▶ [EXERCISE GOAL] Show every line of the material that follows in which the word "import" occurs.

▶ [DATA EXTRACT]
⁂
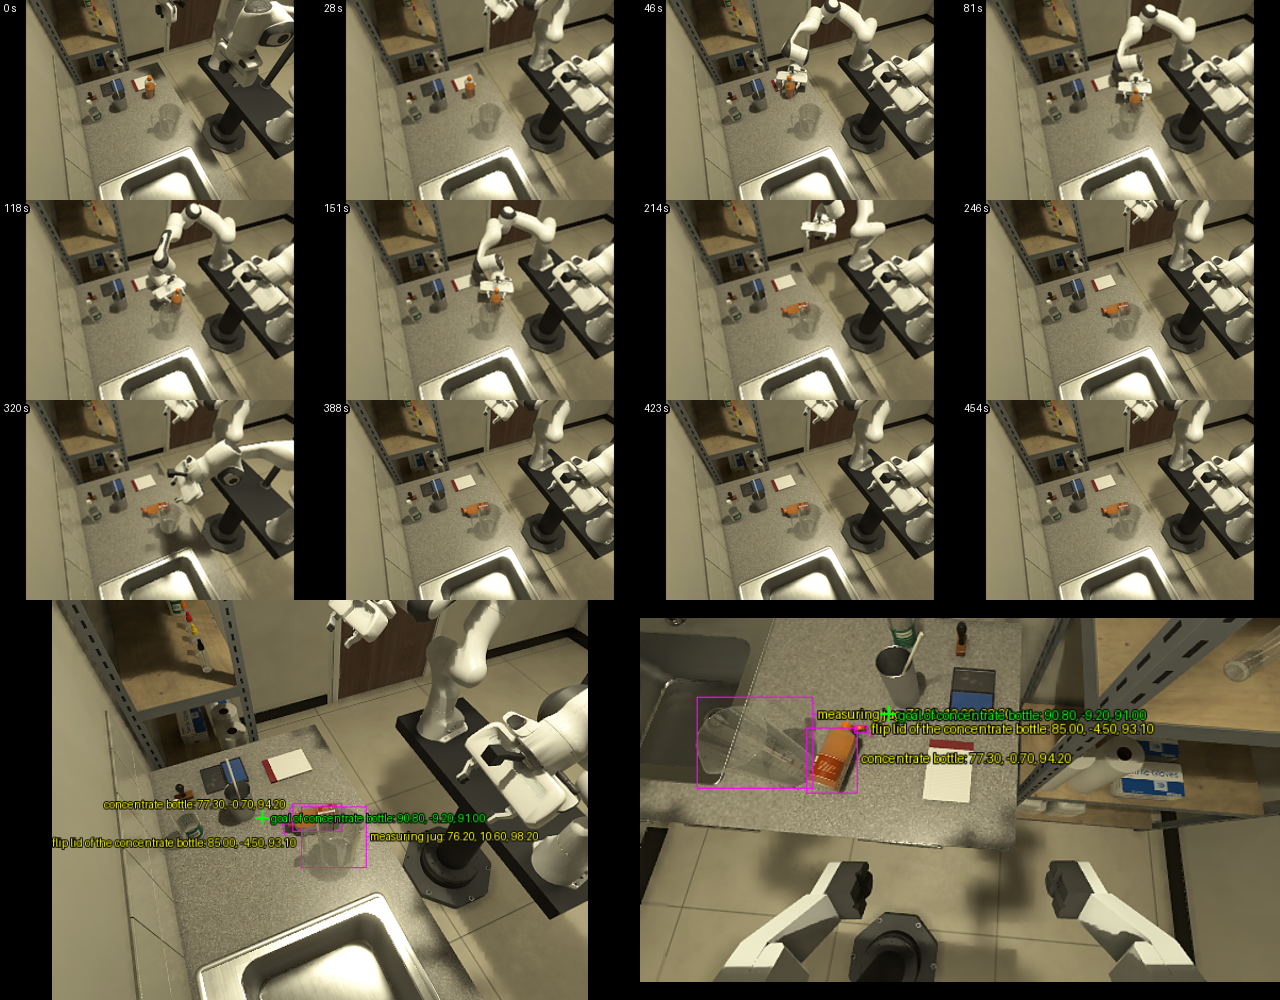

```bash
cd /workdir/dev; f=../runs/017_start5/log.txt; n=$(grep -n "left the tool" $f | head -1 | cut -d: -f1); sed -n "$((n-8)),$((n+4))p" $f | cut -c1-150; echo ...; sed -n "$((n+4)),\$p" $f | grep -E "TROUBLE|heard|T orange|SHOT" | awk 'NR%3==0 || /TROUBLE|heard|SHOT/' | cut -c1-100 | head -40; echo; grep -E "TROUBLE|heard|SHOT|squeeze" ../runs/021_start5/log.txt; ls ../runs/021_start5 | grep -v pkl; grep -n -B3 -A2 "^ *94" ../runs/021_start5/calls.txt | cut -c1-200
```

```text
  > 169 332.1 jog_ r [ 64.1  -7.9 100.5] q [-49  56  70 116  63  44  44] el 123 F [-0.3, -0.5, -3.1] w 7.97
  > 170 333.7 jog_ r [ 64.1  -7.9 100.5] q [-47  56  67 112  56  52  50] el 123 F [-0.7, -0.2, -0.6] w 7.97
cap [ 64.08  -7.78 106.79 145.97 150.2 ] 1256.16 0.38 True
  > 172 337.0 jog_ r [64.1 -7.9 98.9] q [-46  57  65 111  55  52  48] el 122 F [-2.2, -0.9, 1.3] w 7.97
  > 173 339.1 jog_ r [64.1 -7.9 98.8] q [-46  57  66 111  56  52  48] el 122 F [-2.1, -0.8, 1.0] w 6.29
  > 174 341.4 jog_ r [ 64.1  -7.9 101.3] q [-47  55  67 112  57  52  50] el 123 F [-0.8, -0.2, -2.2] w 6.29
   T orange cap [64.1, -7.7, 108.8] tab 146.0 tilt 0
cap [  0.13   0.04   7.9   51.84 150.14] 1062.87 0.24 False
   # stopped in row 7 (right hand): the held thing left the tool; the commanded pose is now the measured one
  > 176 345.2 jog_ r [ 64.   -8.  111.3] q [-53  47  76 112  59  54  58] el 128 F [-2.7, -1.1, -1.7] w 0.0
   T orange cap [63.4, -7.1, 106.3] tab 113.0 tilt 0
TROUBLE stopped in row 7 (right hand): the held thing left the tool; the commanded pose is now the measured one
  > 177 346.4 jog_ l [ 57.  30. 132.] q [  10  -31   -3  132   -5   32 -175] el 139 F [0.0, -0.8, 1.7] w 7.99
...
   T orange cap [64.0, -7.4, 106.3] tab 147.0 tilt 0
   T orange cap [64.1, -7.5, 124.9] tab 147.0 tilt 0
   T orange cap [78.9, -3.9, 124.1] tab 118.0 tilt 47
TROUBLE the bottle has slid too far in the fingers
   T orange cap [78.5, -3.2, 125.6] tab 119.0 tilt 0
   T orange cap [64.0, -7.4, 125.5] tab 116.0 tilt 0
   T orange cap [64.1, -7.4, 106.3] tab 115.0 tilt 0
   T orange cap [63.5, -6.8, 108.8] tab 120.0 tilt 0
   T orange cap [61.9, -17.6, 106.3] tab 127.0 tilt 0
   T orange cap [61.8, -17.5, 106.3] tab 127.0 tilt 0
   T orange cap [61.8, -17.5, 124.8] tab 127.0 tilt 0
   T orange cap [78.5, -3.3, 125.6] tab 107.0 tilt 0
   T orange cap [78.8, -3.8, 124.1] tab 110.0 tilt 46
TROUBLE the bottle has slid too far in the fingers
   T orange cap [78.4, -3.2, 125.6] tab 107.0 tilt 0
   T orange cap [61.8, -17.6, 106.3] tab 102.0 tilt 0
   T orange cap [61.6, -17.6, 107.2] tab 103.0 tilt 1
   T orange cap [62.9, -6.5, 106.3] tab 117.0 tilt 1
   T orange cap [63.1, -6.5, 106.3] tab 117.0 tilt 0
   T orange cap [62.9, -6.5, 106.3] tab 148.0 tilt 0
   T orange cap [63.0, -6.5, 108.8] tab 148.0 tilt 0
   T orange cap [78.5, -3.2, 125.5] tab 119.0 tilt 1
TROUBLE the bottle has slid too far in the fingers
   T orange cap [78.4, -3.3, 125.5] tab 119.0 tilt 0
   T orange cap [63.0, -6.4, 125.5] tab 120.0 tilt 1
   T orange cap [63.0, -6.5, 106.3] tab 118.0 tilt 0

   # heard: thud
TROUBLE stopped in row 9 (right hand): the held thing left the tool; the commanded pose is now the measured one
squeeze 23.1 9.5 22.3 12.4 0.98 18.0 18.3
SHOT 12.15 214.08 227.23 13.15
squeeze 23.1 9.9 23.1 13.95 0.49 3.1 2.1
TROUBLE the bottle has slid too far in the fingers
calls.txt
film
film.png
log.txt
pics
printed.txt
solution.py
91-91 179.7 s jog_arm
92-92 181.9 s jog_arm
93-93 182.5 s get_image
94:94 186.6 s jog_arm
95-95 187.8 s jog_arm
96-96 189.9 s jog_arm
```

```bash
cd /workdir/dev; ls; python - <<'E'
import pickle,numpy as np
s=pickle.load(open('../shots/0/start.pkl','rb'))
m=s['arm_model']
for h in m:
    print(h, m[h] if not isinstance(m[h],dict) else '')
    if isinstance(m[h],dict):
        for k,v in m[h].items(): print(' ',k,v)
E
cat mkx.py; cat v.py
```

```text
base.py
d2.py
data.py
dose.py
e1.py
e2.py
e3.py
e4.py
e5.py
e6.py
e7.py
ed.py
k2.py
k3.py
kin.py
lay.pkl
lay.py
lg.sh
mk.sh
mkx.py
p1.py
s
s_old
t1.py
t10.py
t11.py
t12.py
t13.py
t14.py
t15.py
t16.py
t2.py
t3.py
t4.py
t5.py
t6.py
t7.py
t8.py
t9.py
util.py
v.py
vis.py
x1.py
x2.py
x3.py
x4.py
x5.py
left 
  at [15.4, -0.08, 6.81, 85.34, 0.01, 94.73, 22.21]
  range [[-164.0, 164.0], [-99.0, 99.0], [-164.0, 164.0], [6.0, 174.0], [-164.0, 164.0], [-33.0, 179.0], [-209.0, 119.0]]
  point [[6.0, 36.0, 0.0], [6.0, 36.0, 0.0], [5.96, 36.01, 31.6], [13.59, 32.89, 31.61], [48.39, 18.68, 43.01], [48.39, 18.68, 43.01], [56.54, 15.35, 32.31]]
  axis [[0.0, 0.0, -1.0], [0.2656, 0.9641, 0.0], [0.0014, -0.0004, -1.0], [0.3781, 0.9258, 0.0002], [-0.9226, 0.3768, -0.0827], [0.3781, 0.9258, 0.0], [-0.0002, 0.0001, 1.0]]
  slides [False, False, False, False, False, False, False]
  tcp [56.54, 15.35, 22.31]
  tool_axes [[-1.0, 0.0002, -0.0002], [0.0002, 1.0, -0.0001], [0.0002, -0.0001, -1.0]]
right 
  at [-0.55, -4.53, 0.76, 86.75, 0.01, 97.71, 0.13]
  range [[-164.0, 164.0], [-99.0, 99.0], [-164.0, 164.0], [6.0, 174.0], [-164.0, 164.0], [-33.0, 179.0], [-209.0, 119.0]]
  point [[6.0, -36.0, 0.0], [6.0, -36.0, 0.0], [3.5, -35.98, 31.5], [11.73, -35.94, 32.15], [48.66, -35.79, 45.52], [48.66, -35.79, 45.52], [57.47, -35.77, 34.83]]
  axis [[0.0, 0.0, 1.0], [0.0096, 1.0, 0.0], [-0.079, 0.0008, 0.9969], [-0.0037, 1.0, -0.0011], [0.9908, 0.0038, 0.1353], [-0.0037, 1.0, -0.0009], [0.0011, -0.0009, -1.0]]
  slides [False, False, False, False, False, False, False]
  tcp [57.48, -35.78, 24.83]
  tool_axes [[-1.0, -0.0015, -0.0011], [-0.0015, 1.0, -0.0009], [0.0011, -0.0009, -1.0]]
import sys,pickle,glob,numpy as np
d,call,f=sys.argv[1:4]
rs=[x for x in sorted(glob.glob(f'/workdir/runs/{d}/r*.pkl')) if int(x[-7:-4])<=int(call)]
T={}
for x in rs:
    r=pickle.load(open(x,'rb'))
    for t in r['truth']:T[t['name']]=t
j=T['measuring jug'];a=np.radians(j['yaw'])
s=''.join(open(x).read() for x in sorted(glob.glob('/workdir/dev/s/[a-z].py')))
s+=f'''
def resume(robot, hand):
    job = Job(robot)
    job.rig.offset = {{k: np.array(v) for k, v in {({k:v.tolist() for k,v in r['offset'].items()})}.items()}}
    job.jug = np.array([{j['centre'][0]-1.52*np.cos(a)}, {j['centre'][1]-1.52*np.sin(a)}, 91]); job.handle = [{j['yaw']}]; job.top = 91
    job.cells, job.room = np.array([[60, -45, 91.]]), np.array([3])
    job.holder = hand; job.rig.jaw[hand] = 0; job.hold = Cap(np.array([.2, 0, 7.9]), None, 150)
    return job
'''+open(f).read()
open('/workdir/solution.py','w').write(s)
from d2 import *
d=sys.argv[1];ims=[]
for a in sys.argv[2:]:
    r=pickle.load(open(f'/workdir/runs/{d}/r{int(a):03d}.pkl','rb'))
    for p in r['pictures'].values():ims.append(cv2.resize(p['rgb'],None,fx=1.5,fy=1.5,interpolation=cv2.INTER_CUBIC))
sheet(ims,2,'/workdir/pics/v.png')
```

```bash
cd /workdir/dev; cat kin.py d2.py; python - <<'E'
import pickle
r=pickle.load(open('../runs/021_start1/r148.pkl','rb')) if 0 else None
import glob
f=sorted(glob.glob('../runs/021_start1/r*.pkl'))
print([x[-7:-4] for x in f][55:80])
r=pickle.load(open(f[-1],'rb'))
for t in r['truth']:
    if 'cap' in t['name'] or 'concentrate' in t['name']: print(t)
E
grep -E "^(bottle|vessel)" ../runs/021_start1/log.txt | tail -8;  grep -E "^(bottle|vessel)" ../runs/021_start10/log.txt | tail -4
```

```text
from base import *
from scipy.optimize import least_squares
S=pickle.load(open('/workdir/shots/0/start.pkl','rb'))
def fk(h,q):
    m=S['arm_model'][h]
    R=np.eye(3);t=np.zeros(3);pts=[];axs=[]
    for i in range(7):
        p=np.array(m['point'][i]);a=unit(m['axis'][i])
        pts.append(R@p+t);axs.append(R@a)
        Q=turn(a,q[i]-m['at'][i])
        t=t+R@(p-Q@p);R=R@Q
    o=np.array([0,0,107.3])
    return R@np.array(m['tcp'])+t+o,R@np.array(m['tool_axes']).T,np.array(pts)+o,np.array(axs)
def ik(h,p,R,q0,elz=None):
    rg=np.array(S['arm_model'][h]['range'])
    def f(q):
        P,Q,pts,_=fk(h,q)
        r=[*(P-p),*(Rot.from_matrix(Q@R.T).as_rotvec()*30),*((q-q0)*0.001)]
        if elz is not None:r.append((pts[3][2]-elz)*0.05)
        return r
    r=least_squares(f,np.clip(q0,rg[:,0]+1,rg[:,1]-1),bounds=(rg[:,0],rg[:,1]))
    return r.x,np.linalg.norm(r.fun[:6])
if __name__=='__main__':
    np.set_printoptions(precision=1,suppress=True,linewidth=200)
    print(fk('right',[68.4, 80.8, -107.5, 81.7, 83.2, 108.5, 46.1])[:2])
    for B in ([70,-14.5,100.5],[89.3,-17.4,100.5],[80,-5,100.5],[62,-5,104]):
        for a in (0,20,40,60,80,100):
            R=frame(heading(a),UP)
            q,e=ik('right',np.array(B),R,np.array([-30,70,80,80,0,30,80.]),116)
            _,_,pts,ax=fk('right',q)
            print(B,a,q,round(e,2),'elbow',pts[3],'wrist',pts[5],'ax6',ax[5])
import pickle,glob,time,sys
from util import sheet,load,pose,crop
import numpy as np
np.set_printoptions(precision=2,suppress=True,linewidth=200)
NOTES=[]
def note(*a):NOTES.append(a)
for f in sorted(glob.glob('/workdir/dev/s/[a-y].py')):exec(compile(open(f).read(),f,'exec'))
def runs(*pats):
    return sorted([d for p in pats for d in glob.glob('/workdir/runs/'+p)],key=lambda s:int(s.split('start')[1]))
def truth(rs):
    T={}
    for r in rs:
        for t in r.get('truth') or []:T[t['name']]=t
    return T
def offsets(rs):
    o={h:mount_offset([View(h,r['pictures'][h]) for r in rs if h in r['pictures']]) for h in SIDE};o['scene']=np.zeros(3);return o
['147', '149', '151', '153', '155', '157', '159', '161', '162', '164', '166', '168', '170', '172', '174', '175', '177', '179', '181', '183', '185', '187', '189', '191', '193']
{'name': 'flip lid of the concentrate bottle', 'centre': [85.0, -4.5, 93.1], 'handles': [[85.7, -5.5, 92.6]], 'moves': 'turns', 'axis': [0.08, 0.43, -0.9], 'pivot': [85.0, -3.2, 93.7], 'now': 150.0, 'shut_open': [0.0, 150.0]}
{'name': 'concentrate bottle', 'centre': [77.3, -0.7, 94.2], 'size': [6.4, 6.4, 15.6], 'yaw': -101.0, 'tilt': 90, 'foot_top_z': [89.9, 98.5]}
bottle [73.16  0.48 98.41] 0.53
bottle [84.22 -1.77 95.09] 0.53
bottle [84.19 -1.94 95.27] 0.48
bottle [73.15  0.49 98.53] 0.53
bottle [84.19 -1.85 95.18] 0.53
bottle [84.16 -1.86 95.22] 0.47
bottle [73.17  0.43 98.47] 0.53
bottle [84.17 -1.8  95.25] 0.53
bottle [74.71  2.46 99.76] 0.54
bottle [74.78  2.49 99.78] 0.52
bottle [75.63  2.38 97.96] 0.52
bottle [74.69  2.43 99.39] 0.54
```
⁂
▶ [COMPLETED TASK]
import pickle,numpy as np
import sys,pickle,glob,numpy as np
from d2 import *
import pickle
import glob
from base import *
from scipy.optimize import least_squares
import pickle,glob,time,sys
from util import sheet,load,pose,crop
import numpy as np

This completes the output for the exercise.